Any advice on how to manage EG kids behaviour???

Thanks ! Lou
Posted By: Kate Re: thank you! - 05/31/10 12:16 AM
Arguing/challenging are horrible problems for us, too. DS7 doesn't do it as much with DH, but I try to come up with logical answers for his problems/questions and it turns into a long drawn out session that never seems to end...unless I happen upon the EXACT answer/response he is seeking. DH doesn't argue at all with him...he gives him one answer and stops. So...that should be my answer for myself: Stop arguing with him! I keep thinking he's going to accept my logic, but he usually does not.

Anyway, sorry, I do not have advice for you...but I hope someone does because I need help, too!! Nan
Posted By: onthegomom Re: thank you! - 05/31/10 12:21 AM
Go on vigourous long hikes in the woods. That does wonders for everyone. Lots of exercise and keep busy, but not over scheduled works for us.

Read books and Davidson Database for ideas.
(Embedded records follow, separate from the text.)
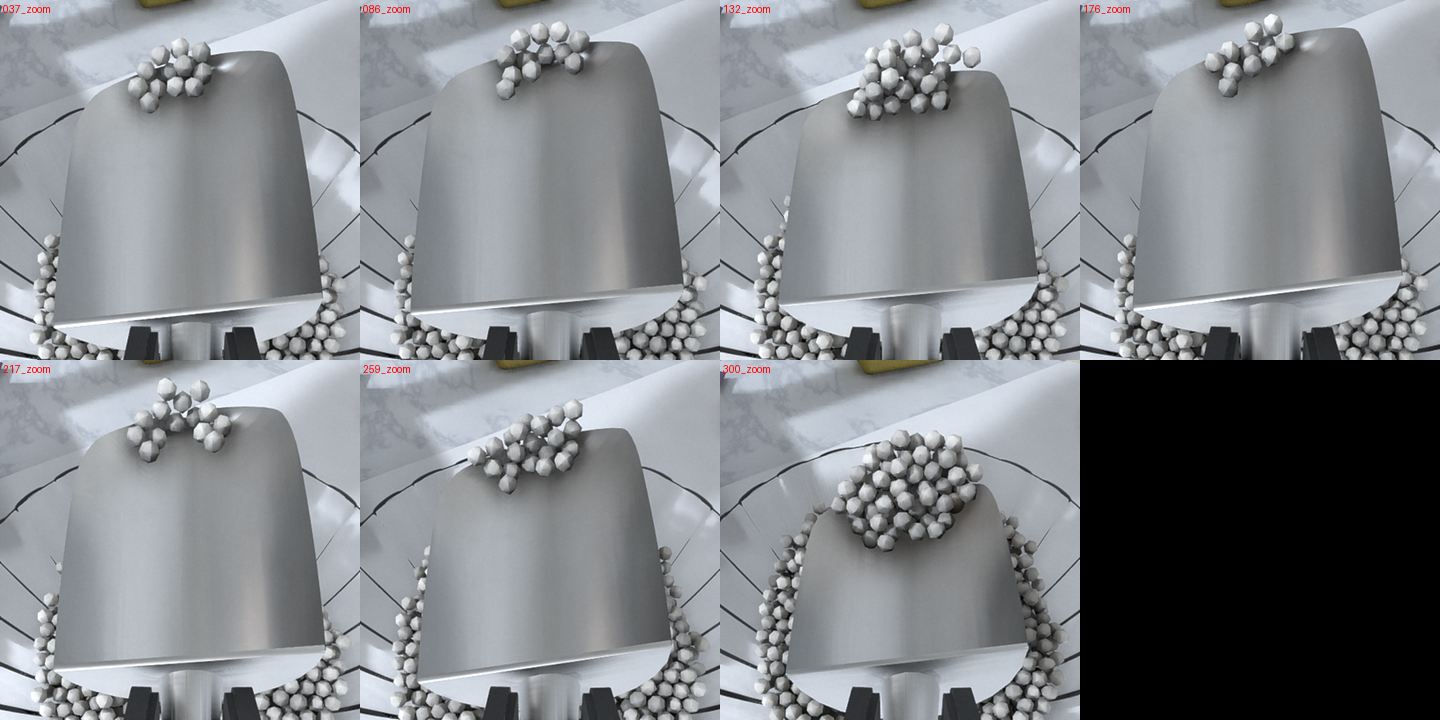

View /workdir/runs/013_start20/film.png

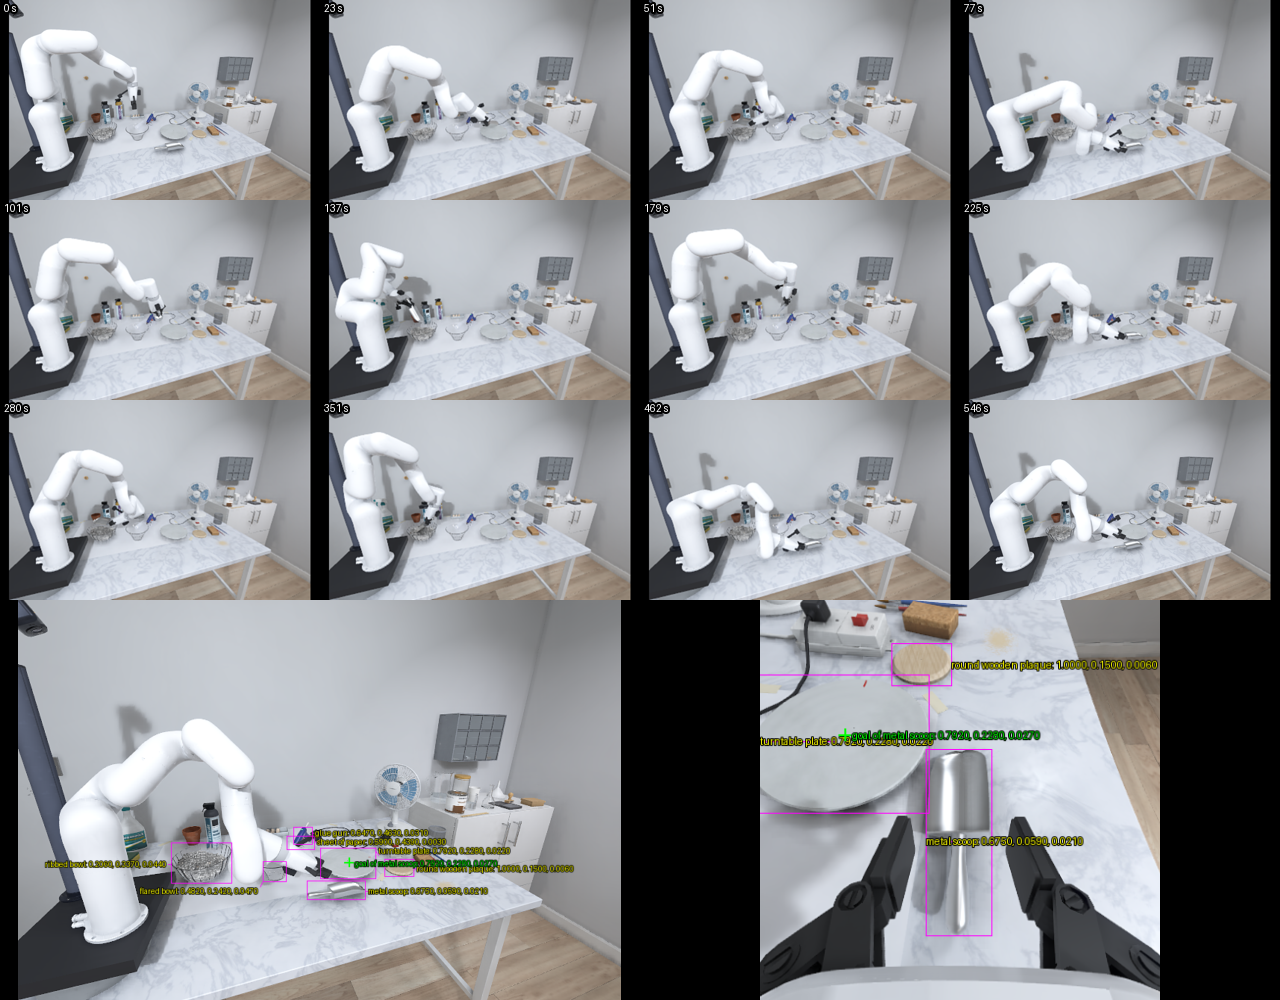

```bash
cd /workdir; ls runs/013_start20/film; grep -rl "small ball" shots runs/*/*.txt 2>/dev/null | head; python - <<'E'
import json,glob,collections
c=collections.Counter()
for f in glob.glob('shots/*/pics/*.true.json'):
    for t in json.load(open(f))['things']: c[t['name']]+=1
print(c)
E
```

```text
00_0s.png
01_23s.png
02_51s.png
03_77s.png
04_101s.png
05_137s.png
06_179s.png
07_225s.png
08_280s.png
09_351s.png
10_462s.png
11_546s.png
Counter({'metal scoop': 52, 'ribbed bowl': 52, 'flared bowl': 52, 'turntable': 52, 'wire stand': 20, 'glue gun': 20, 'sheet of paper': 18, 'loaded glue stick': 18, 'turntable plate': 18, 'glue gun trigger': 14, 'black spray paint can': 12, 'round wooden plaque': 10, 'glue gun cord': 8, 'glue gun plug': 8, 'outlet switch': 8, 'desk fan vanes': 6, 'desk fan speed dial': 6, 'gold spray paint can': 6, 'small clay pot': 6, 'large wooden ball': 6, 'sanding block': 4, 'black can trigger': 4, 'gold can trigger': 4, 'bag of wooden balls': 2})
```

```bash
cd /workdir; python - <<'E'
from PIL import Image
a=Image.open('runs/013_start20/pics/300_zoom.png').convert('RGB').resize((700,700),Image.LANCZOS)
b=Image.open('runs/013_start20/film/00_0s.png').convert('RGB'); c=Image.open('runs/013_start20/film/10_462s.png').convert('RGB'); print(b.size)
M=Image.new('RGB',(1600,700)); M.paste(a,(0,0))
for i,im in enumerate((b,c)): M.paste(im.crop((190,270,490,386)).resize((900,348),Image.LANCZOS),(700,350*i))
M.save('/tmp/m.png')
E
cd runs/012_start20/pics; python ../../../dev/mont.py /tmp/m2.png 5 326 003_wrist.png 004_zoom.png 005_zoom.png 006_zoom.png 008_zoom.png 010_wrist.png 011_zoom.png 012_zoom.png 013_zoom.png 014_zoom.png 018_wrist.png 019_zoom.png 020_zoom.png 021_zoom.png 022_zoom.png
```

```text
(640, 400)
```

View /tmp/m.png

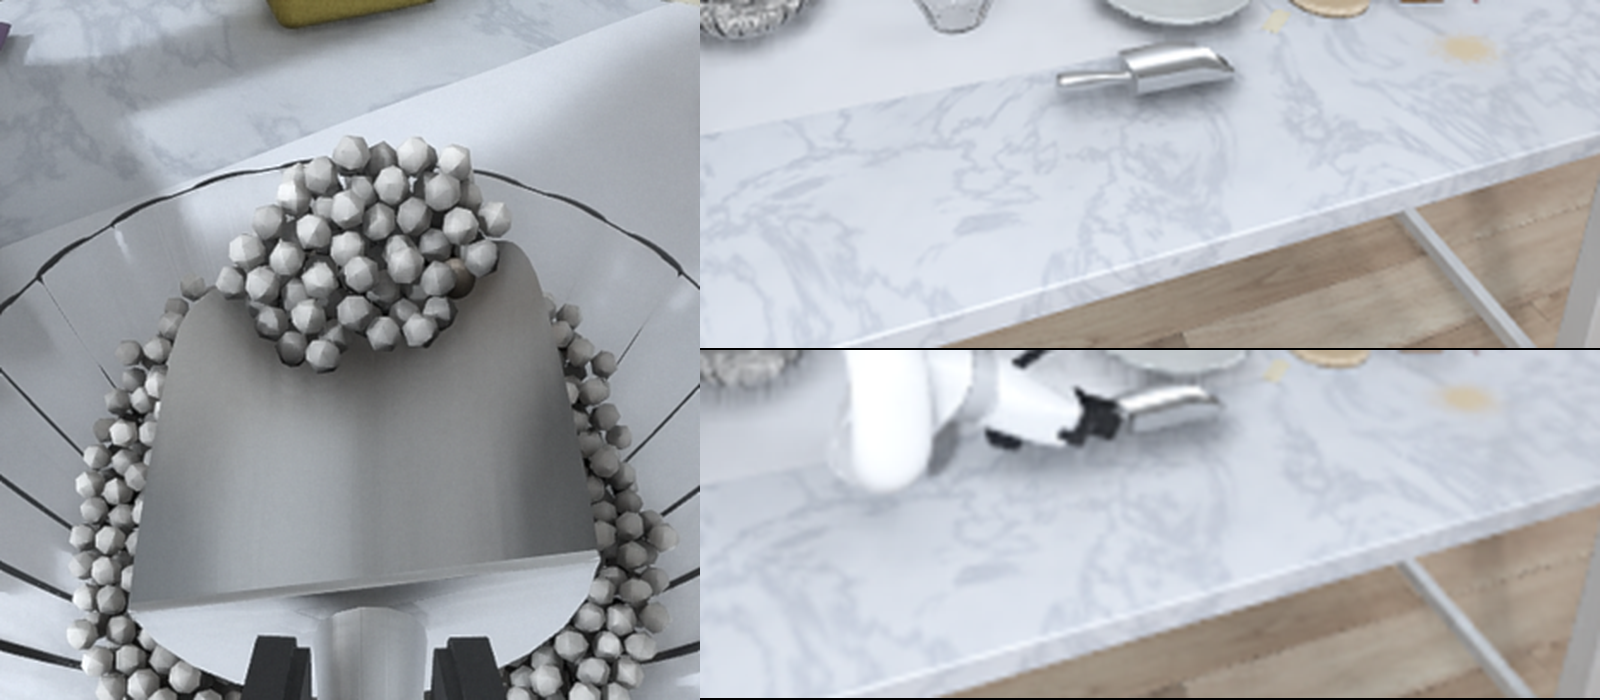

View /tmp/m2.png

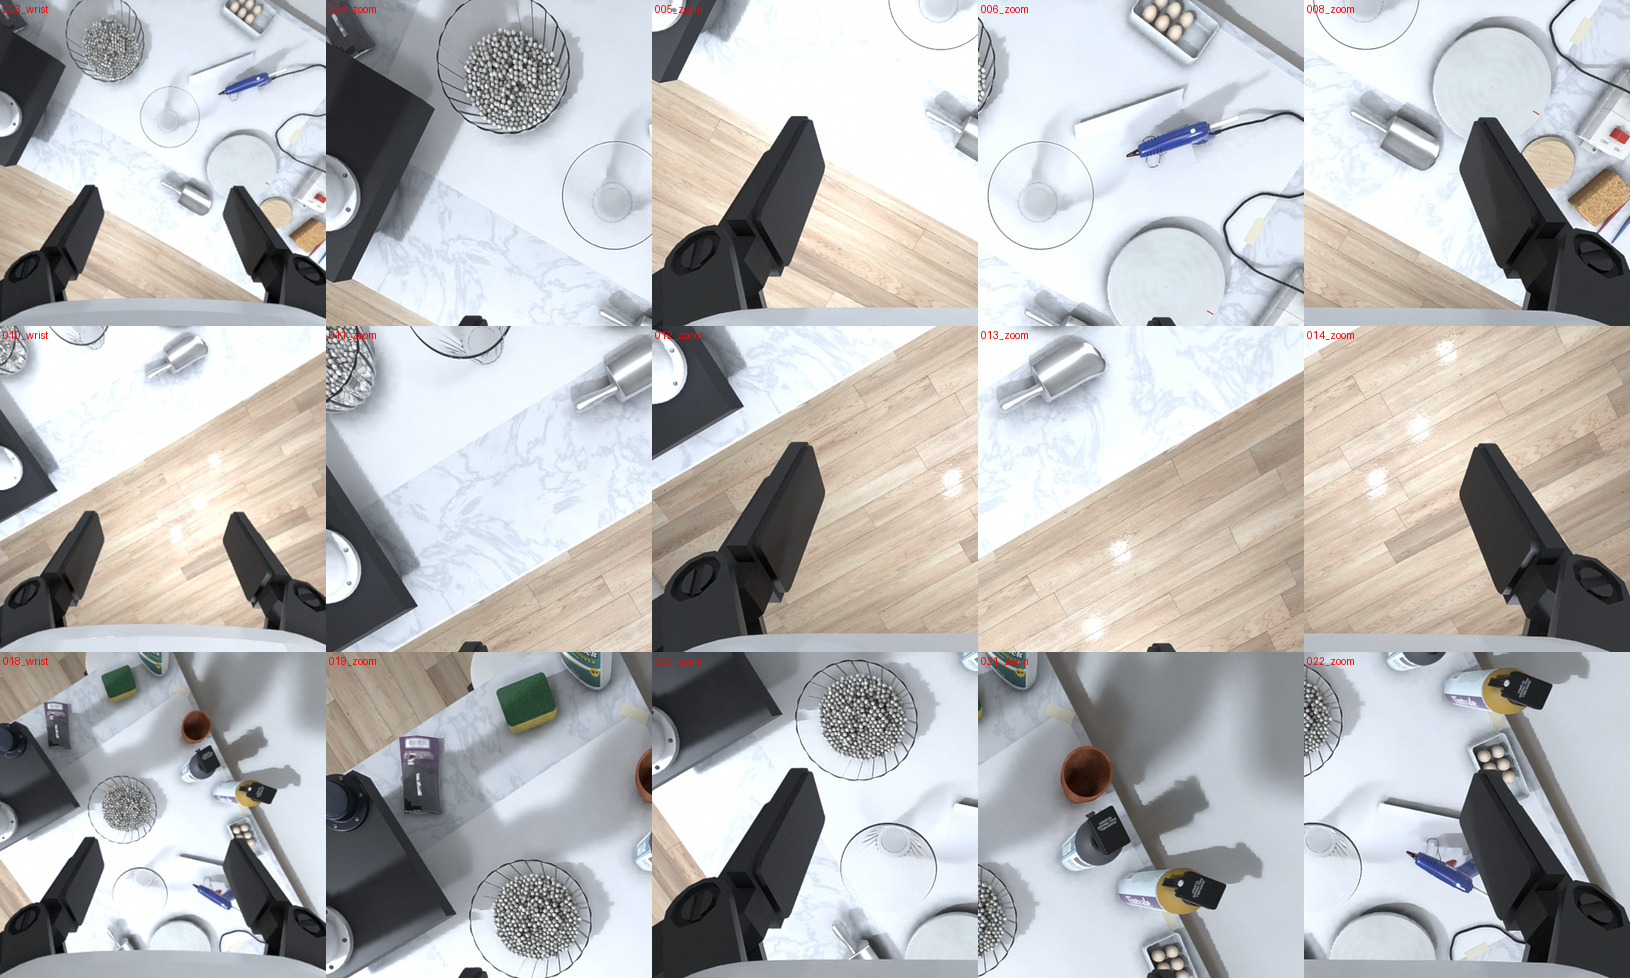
A major perspective change for me was reading a book that helps with sensitive kids -Children are from heaven. (It's not religious)

One on one attention goes a long way too. I can see the difference in my kids behavior when they don't get enough.

Bad behavior can be dealt with time outs and sometime I make my child anwser a questionaire I make up to reflect on what he did.

Try to ignore as much bad behavior as you can and give a disappointed look for behavior. Be interested in desirable behavior and remind him to be proud of his efforts.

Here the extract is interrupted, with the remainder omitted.